Богомаз улыбается тихой, мягкой улыбкой. Лицо его посерело от усталости: на рассвете он вернулся из Могилева. Он смотрит на меня, взвешивая ответ. Костя-одессит, опустив бинокль, бросает на нас настороженный взгляд. Я подмигиваю ему: вот услышишь сейчас!

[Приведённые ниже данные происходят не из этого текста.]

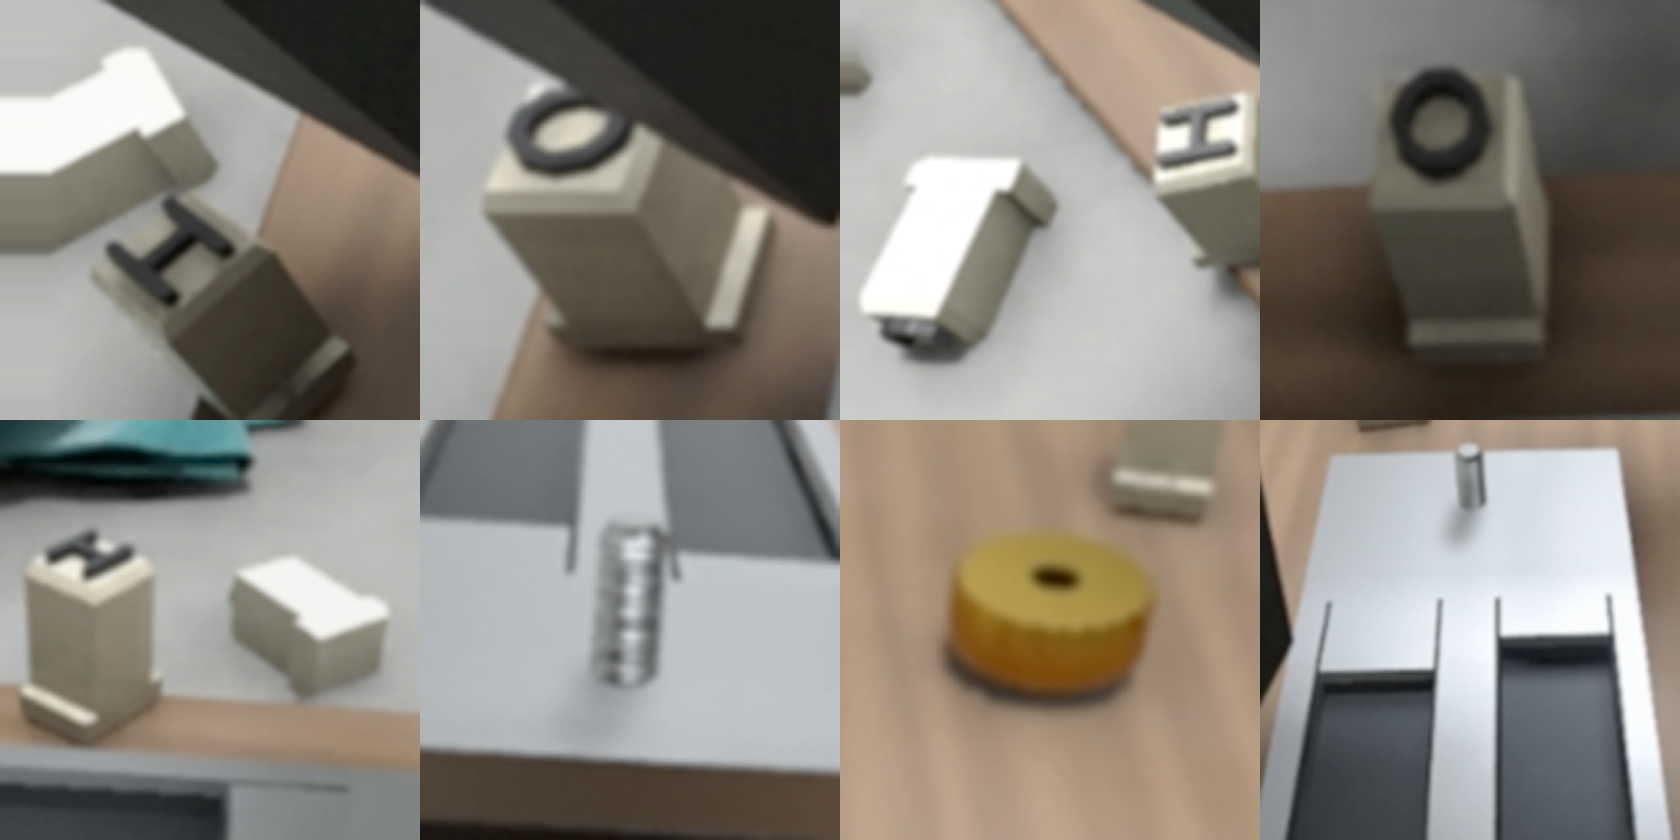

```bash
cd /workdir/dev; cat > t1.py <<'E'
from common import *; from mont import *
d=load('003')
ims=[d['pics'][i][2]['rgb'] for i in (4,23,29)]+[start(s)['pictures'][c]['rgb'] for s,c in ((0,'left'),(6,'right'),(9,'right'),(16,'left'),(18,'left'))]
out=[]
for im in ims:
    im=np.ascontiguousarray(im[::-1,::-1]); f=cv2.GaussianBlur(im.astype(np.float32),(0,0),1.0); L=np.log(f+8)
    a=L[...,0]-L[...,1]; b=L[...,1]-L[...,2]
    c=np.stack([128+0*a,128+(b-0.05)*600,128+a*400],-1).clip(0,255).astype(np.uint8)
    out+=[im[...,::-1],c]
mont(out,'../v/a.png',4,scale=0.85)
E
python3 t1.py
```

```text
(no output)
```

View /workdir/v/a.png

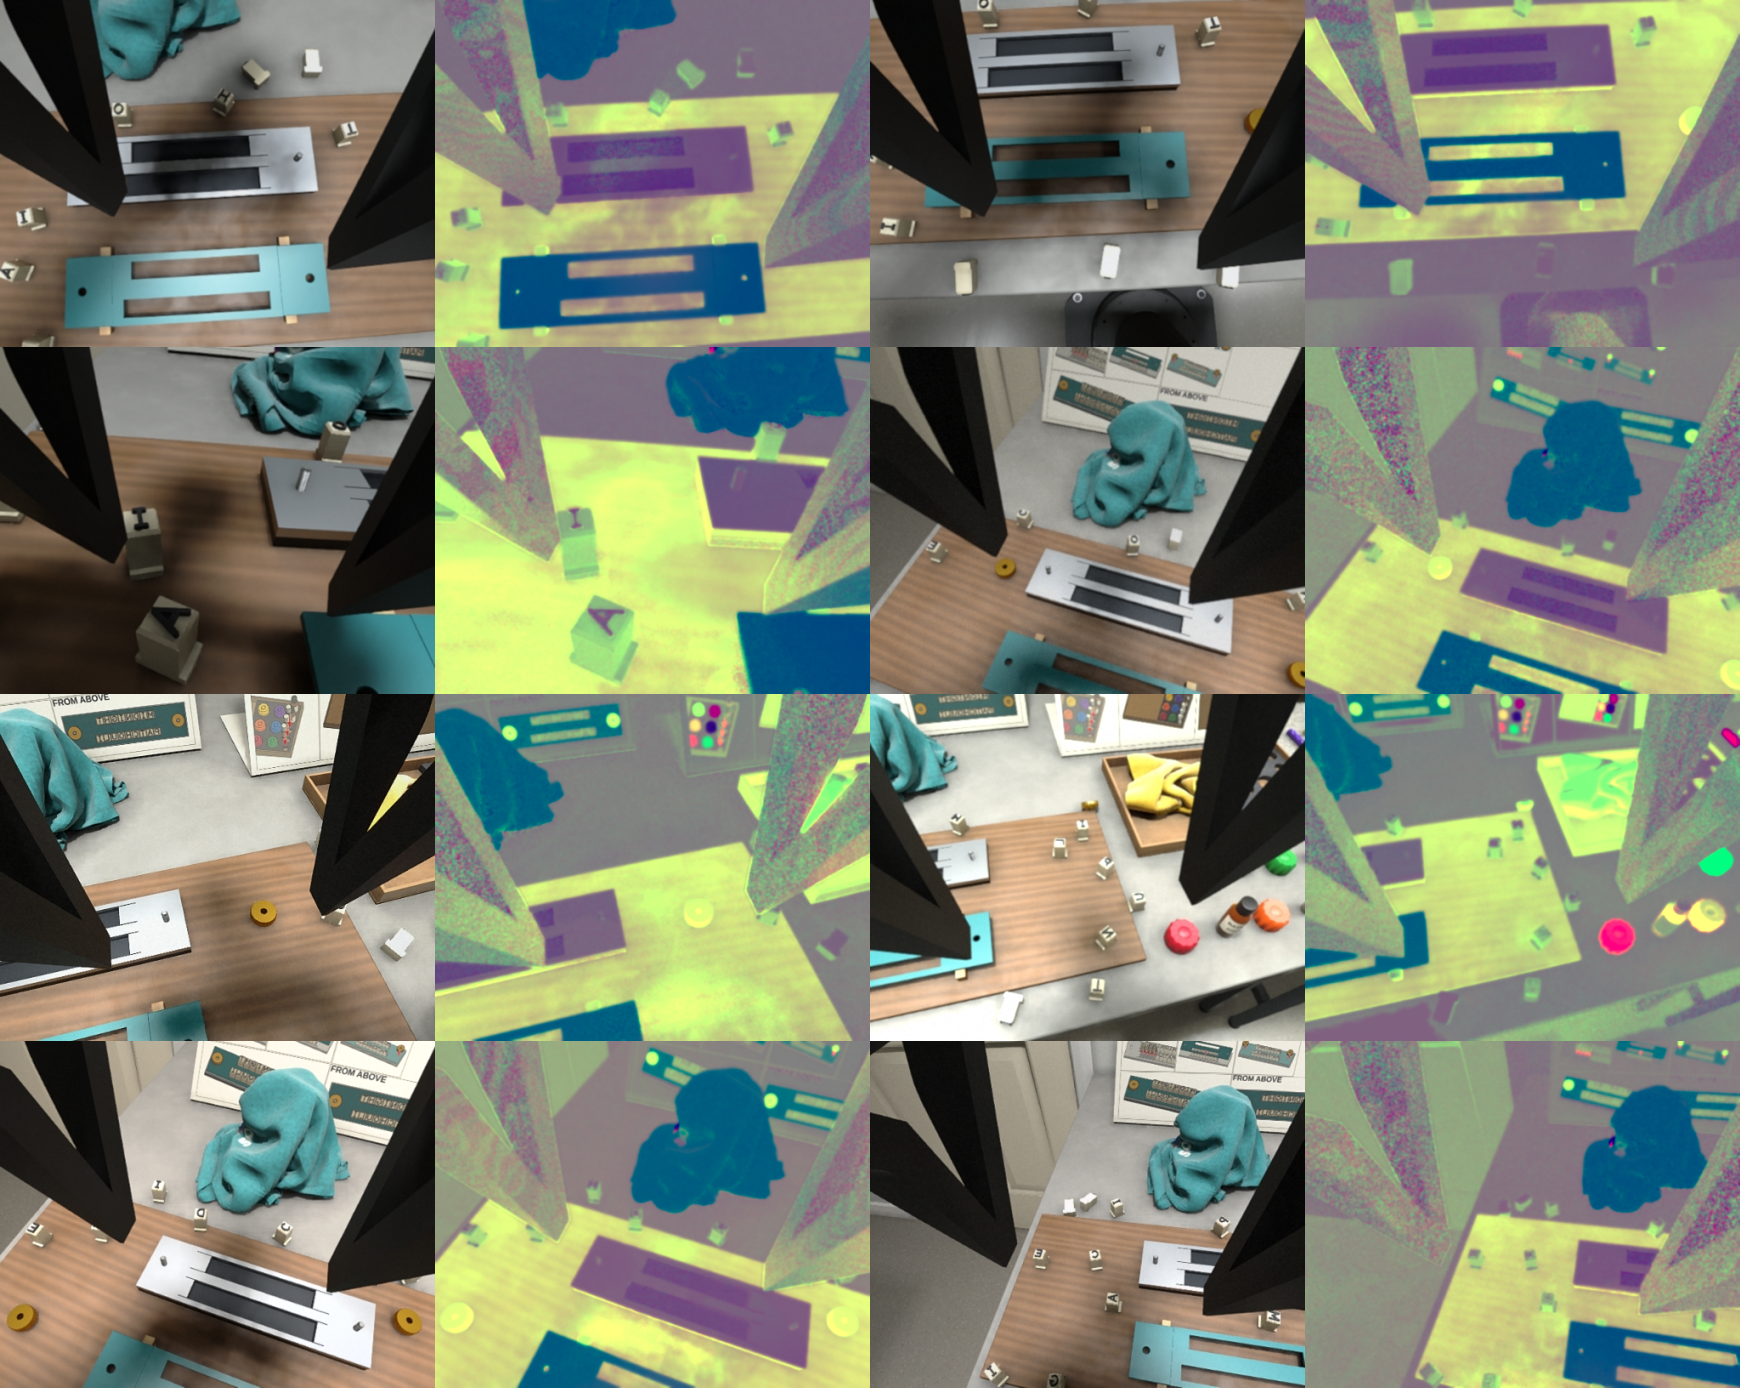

– Храбрость – одно, а мужество – мужество от ума – другое, – говорит Богомаз. – Мы вот с Костей много об этом толковали… Храбрость вашего Лешки-атамана – в ней много от той сумасбродной, хулиганской удали, что милиционерам в мирное время кровь портила. Ему и море по колено и хоть трава не расти. Да, личной, физической храбрости у нашего комиссара наверняка меньше, чем у Кухарченко. (Я торжествующе глянул на Костю-одессита: «Что? Съел?») Признаться, я никогда не видел человека храбрей, по-нахальному, по-дурному храбрей Лешки. Этот ухарь и впрямь не знает страха, а всем нам, нормальным людям, приходится подавлять страх усилием воли. Только вот мужества от ума у Кухарченко ну ни капли нет. В его разудалой головушке и не возникают никогда вопросы, на решение которых понадобилось бы мужество! – Меня поражает и разочаровывает такой ответ. А Богомаз, посмотрев с минуту в бинокль, проводив взглядом какую-то легковую машину, продолжает с жаром: – Нам, Виктор, в этой войне куда нужней и полезней новые герои. Для Лешки-атамана Родина – это просто место, где он родился. Он воюет с захватчиками, как сто и тысячу лет назад воевали. Были такие храбрецы и в Отечественной войне тысяча восемьсот двенадцатого года. Но для нынешней войны маловато одной такой храбрости. Наша Родина – это ведь прежде всего родина советской власти, родина социализма. Вот эту-то Родину без шума и треска и защищает Полевой! У него есть партийное, есть советское, гражданское, что ли, мужество, есть нравственная сила. Весной сорок первого, когда он служил в погранвойсках, написал он рапорт своему начальству: «Гитлер готовится напасть на СССР». Ему за это – строгий выговор. Тогда он написал в Наркомат внутренних дел – его разжаловали, хотели исключить из партии. Он написал тогда Сталину, но туг началась война. Вот какой это человек! Потому Полевой и воюет по-новому. И потому я за него десяток безголовых героев отдам. А нам, партизанам, люди такого мужества особенно нужны. Чувство товарищества – это еще не все, чувство камрадства – это и у немцев есть. В любой армии найдутся такие храбрецы, как Кухарченко. А Полевой – только у нас. Не только врагов бить, но и совесть партийную иметь, убеждения свои до конца отстоять – вот это мужество! – Богомаз взъерошил волосы, глаза его задорно блестели. – Я неспроста все это говорю. Вот тебе, наверное, кажется, что зря Полевого комиссаром назначили, сух он больно да строг, взяли бы лучше какого-нибудь ухаря похрабрей да и поставили на его место. Так я говорю?